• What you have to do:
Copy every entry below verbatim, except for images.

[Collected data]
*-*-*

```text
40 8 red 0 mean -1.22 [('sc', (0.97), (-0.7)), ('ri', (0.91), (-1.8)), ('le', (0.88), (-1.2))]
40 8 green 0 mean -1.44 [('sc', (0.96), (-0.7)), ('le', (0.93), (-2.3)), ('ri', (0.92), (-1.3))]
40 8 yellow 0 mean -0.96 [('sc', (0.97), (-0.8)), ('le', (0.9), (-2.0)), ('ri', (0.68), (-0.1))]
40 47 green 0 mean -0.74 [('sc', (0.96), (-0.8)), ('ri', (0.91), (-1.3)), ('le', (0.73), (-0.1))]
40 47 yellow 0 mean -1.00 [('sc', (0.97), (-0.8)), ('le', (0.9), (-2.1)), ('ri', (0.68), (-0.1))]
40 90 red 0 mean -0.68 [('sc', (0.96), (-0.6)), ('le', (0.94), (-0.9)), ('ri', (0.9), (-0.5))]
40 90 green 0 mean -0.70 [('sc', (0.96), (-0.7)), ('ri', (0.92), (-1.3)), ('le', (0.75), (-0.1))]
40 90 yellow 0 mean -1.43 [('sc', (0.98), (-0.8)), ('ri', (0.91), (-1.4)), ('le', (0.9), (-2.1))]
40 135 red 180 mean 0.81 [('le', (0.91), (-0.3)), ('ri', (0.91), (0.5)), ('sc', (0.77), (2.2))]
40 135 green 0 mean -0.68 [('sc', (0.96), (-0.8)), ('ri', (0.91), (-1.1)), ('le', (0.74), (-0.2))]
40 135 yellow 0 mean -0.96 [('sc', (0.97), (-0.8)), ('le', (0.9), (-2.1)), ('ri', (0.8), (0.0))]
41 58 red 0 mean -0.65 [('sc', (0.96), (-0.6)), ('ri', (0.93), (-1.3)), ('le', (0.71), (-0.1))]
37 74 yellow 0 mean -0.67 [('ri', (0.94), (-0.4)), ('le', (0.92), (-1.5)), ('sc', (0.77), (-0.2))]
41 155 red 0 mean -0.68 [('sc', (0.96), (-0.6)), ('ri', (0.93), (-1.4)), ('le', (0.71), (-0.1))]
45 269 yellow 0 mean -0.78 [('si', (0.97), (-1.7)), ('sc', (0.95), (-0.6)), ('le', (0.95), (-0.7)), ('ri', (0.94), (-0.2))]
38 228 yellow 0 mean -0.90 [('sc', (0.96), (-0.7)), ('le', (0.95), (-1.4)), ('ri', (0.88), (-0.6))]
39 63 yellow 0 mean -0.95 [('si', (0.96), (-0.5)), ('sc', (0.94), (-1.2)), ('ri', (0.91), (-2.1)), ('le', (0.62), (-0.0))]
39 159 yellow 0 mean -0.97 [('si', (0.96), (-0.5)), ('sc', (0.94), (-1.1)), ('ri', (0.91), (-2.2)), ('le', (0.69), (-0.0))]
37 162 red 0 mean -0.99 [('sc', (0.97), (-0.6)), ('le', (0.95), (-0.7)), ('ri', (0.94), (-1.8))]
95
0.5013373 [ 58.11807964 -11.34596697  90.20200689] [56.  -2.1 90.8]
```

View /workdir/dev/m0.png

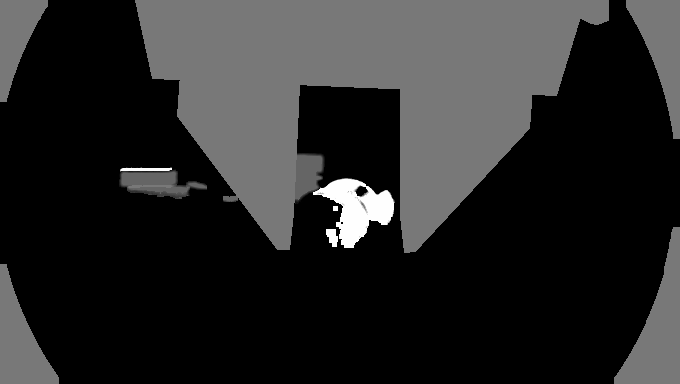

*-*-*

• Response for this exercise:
```text
40 8 red 0 mean -1.22 [('sc', (0.97), (-0.7)), ('ri', (0.91), (-1.8)), ('le', (0.88), (-1.2))]
40 8 green 0 mean -1.44 [('sc', (0.96), (-0.7)), ('le', (0.93), (-2.3)), ('ri', (0.92), (-1.3))]
40 8 yellow 0 mean -0.96 [('sc', (0.97), (-0.8)), ('le', (0.9), (-2.0)), ('ri', (0.68), (-0.1))]
40 47 green 0 mean -0.74 [('sc', (0.96), (-0.8)), ('ri', (0.91), (-1.3)), ('le', (0.73), (-0.1))]
40 47 yellow 0 mean -1.00 [('sc', (0.97), (-0.8)), ('le', (0.9), (-2.1)), ('ri', (0.68), (-0.1))]
40 90 red 0 mean -0.68 [('sc', (0.96), (-0.6)), ('le', (0.94), (-0.9)), ('ri', (0.9), (-0.5))]
40 90 green 0 mean -0.70 [('sc', (0.96), (-0.7)), ('ri', (0.92), (-1.3)), ('le', (0.75), (-0.1))]
40 90 yellow 0 mean -1.43 [('sc', (0.98), (-0.8)), ('ri', (0.91), (-1.4)), ('le', (0.9), (-2.1))]
40 135 red 180 mean 0.81 [('le', (0.91), (-0.3)), ('ri', (0.91), (0.5)), ('sc', (0.77), (2.2))]
40 135 green 0 mean -0.68 [('sc', (0.96), (-0.8)), ('ri', (0.91), (-1.1)), ('le', (0.74), (-0.2))]
40 135 yellow 0 mean -0.96 [('sc', (0.97), (-0.8)), ('le', (0.9), (-2.1)), ('ri', (0.8), (0.0))]
41 58 red 0 mean -0.65 [('sc', (0.96), (-0.6)), ('ri', (0.93), (-1.3)), ('le', (0.71), (-0.1))]
37 74 yellow 0 mean -0.67 [('ri', (0.94), (-0.4)), ('le', (0.92), (-1.5)), ('sc', (0.77), (-0.2))]
41 155 red 0 mean -0.68 [('sc', (0.96), (-0.6)), ('ri', (0.93), (-1.4)), ('le', (0.71), (-0.1))]
45 269 yellow 0 mean -0.78 [('si', (0.97), (-1.7)), ('sc', (0.95), (-0.6)), ('le', (0.95), (-0.7)), ('ri', (0.94), (-0.2))]
38 228 yellow 0 mean -0.90 [('sc', (0.96), (-0.7)), ('le', (0.95), (-1.4)), ('ri', (0.88), (-0.6))]
39 63 yellow 0 mean -0.95 [('si', (0.96), (-0.5)), ('sc', (0.94), (-1.2)), ('ri', (0.91), (-2.1)), ('le', (0.62), (-0.0))]
39 159 yellow 0 mean -0.97 [('si', (0.96), (-0.5)), ('sc', (0.94), (-1.1)), ('ri', (0.91), (-2.2)), ('le', (0.69), (-0.0))]
37 162 red 0 mean -0.99 [('sc', (0.97), (-0.6)), ('le', (0.95), (-0.7)), ('ri', (0.94), (-1.8))]
95
0.5013373 [ 58.11807964 -11.34596697  90.20200689] [56.  -2.1 90.8]
```

View /workdir/dev/m0.png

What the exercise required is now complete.